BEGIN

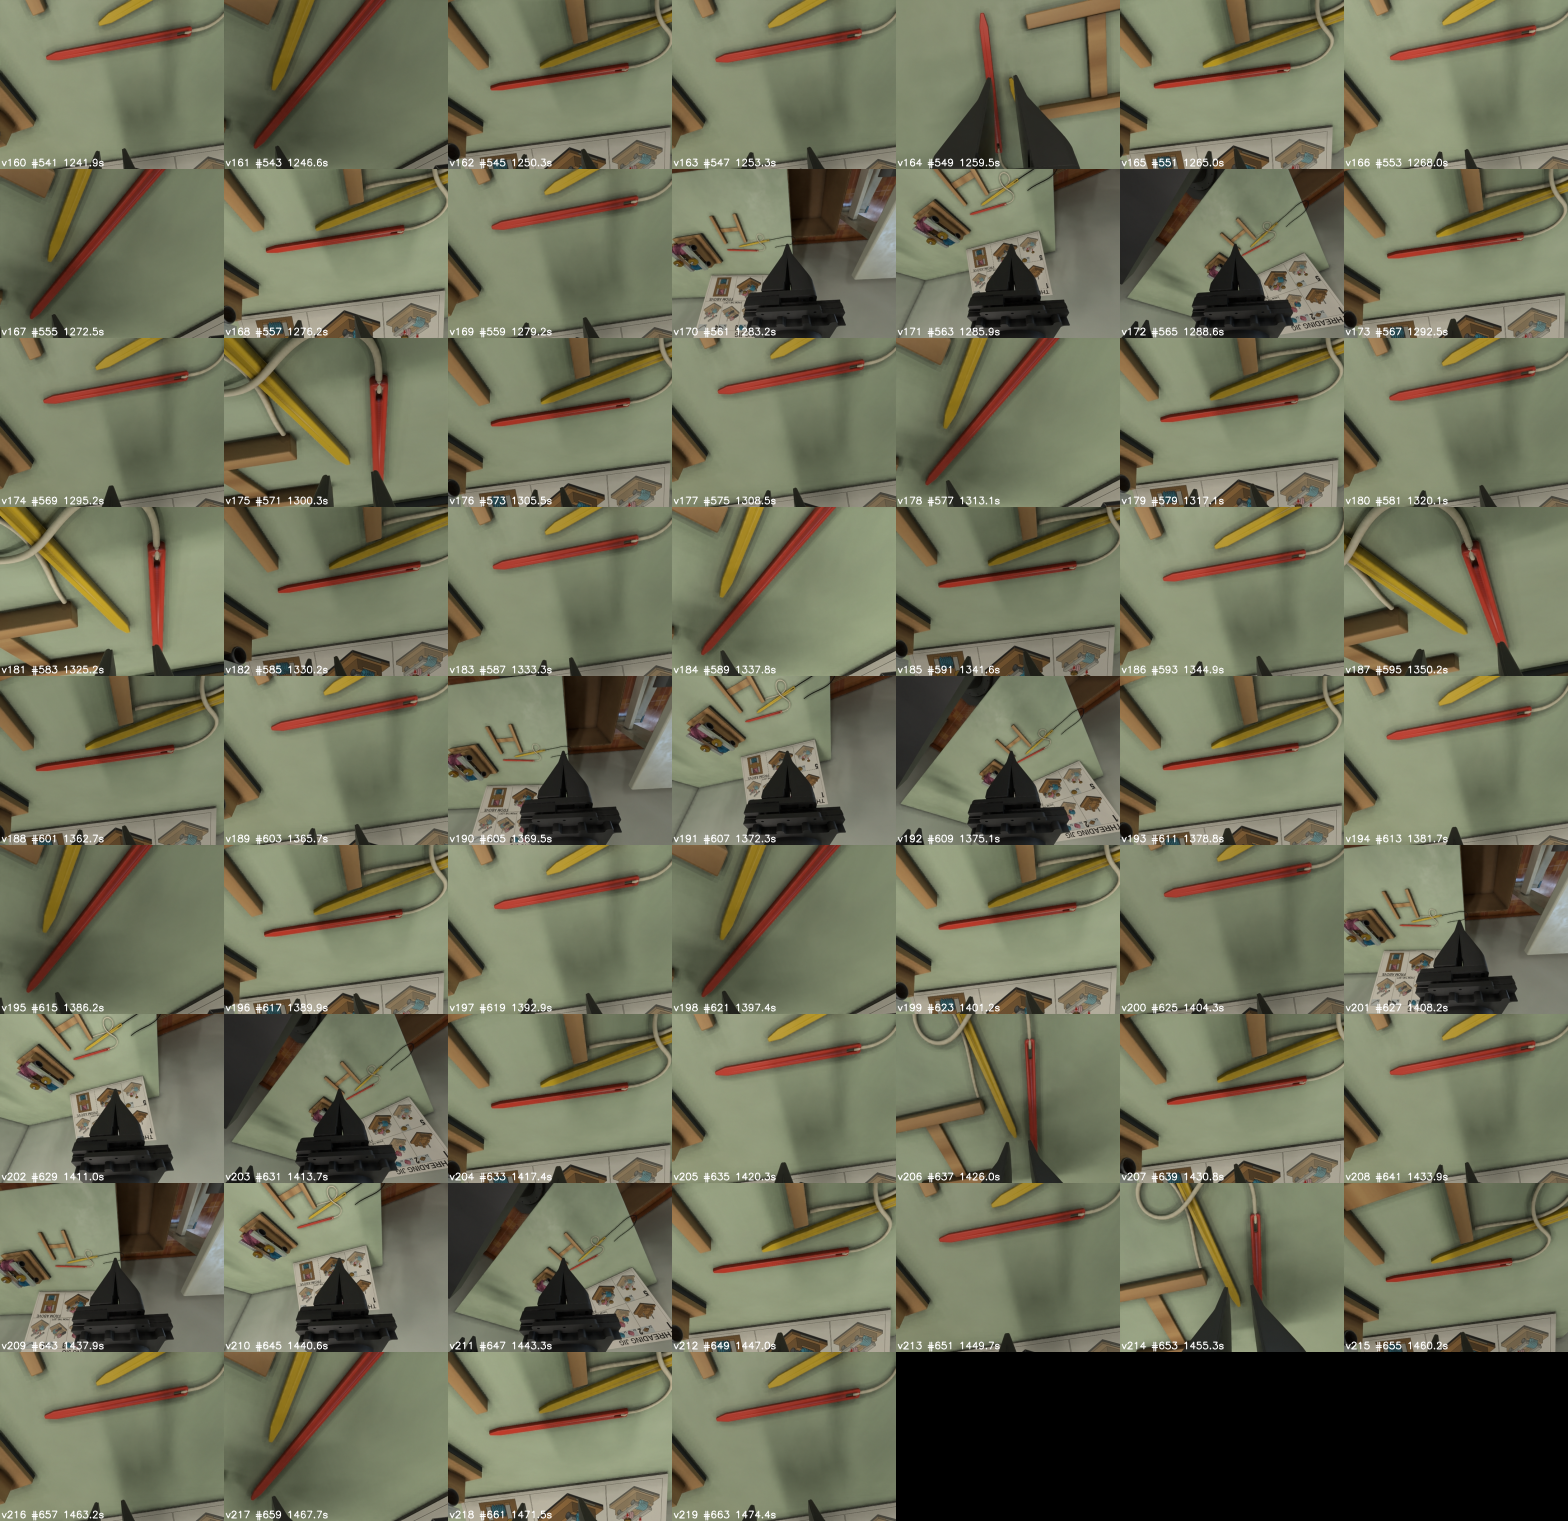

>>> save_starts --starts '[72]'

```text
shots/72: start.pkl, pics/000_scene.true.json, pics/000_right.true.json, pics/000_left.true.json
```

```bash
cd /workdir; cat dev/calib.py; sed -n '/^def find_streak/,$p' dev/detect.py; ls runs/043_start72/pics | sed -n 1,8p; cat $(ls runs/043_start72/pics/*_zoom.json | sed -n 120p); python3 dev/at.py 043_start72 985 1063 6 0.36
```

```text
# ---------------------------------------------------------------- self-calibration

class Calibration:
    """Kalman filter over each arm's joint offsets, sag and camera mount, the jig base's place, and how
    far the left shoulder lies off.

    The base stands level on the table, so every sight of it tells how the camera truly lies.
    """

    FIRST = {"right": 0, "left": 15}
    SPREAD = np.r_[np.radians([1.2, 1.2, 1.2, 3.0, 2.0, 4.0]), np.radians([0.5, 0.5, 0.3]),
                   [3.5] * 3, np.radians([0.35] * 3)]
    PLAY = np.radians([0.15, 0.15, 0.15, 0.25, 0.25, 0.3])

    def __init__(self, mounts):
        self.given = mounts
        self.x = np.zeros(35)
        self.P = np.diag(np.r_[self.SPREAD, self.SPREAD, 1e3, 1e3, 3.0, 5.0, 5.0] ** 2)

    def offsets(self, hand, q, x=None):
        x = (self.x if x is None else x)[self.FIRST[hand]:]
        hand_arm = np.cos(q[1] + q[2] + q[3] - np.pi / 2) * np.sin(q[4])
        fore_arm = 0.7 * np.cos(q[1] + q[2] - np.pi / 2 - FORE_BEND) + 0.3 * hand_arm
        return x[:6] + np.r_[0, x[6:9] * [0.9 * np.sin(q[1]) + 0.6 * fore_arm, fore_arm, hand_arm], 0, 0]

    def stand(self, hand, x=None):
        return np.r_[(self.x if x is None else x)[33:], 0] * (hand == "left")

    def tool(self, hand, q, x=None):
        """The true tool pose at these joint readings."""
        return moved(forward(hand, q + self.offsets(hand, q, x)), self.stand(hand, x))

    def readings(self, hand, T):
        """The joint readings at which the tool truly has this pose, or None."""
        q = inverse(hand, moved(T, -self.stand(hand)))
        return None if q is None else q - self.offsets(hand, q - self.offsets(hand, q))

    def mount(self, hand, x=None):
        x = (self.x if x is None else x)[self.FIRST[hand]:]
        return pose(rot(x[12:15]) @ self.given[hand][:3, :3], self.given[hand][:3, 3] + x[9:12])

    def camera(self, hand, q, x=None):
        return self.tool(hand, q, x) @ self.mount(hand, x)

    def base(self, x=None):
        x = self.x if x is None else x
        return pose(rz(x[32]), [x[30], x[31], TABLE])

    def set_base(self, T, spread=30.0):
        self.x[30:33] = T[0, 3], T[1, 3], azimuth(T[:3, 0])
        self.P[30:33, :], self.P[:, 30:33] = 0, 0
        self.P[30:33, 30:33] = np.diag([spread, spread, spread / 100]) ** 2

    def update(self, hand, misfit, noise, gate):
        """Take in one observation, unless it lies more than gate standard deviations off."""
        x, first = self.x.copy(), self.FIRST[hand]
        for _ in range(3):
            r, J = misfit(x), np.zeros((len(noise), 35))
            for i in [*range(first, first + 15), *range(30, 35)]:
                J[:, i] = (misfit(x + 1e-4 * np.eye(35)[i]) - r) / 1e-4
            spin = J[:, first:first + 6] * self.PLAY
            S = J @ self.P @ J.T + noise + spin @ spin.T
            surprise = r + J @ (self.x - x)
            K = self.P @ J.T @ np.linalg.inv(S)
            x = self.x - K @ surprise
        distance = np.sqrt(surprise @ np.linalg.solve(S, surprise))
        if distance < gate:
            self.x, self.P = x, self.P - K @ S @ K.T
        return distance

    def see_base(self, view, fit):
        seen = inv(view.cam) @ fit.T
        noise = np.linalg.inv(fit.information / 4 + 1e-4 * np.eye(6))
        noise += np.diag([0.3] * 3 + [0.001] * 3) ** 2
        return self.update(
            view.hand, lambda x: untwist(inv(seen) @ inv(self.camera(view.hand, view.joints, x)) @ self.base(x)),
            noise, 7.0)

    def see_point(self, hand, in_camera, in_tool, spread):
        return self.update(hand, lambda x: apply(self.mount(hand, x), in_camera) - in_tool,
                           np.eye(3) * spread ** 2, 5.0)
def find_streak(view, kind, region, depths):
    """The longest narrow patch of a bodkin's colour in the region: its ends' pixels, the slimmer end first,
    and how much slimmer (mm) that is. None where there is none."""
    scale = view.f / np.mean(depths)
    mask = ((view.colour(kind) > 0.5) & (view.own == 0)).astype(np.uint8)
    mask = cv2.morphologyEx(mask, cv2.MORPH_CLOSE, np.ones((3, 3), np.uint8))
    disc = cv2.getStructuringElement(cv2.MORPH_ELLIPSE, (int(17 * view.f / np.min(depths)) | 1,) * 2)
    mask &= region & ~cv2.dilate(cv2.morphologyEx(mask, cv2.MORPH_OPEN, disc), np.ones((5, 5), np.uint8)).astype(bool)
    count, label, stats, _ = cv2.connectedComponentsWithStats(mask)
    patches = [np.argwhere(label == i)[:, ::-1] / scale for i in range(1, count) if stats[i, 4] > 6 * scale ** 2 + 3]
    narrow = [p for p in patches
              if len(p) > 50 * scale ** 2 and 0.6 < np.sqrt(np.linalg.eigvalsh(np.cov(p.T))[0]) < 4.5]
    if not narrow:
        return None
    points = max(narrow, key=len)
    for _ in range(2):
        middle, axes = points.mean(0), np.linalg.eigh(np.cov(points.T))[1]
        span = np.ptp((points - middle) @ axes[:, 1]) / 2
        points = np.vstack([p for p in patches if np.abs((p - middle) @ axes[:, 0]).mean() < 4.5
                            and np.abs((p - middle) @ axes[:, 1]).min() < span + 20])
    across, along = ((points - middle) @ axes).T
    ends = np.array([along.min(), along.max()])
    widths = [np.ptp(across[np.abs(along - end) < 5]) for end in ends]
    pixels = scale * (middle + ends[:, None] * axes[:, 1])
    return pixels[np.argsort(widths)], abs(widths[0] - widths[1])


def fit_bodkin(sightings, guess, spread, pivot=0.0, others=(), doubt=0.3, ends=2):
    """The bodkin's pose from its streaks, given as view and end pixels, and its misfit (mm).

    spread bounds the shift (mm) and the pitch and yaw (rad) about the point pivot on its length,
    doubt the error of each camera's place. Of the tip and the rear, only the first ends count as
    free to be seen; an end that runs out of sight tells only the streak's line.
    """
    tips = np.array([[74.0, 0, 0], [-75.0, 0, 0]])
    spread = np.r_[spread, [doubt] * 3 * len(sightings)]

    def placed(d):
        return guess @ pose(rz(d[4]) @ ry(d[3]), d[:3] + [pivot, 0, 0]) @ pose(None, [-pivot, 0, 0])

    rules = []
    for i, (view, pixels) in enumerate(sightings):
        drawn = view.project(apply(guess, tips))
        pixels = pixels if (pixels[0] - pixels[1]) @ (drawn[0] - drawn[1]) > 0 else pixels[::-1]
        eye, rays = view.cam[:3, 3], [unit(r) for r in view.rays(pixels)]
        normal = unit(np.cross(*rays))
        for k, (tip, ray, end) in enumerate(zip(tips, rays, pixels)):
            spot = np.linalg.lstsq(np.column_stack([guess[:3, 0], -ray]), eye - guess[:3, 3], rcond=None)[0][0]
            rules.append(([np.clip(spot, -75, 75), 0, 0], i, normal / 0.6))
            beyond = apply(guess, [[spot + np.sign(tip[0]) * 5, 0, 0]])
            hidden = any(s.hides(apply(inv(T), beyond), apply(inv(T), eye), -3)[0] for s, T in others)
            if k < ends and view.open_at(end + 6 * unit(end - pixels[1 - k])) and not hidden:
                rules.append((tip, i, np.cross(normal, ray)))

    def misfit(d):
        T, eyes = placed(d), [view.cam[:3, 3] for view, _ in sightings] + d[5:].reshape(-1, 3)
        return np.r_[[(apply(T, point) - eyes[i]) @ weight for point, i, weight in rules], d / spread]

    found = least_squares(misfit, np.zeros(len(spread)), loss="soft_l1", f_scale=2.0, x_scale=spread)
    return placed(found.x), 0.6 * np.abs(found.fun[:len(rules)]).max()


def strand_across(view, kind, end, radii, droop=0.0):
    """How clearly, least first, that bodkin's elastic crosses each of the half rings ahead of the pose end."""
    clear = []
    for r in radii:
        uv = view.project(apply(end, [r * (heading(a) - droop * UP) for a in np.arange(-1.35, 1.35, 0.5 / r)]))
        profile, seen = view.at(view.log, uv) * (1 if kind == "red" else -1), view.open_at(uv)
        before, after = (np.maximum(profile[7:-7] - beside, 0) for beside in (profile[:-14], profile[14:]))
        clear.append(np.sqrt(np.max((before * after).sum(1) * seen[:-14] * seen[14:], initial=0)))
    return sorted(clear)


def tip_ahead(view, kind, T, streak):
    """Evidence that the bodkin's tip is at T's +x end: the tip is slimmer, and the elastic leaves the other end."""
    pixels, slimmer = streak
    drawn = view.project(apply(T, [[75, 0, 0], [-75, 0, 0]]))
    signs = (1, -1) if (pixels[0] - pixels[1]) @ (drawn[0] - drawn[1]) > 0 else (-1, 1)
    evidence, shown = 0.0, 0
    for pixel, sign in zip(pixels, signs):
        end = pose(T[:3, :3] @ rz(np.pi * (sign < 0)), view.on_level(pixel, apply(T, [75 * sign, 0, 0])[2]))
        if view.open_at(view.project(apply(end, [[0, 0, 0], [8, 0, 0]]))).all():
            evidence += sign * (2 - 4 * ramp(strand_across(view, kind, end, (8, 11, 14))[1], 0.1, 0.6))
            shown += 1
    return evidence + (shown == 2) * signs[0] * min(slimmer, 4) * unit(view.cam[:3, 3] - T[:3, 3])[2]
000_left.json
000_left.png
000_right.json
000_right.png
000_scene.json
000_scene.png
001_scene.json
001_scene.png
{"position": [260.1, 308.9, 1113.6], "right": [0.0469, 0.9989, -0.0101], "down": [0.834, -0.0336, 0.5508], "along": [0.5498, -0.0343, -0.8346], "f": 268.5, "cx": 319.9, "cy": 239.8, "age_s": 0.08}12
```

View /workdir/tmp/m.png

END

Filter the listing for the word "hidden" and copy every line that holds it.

            hidden = any(s.hides(apply(inv(T), beyond), apply(inv(T), eye), -3)[0] for s, T in others)
            if k < ends and view.open_at(end + 6 * unit(end - pixels[1 - k])) and not hidden:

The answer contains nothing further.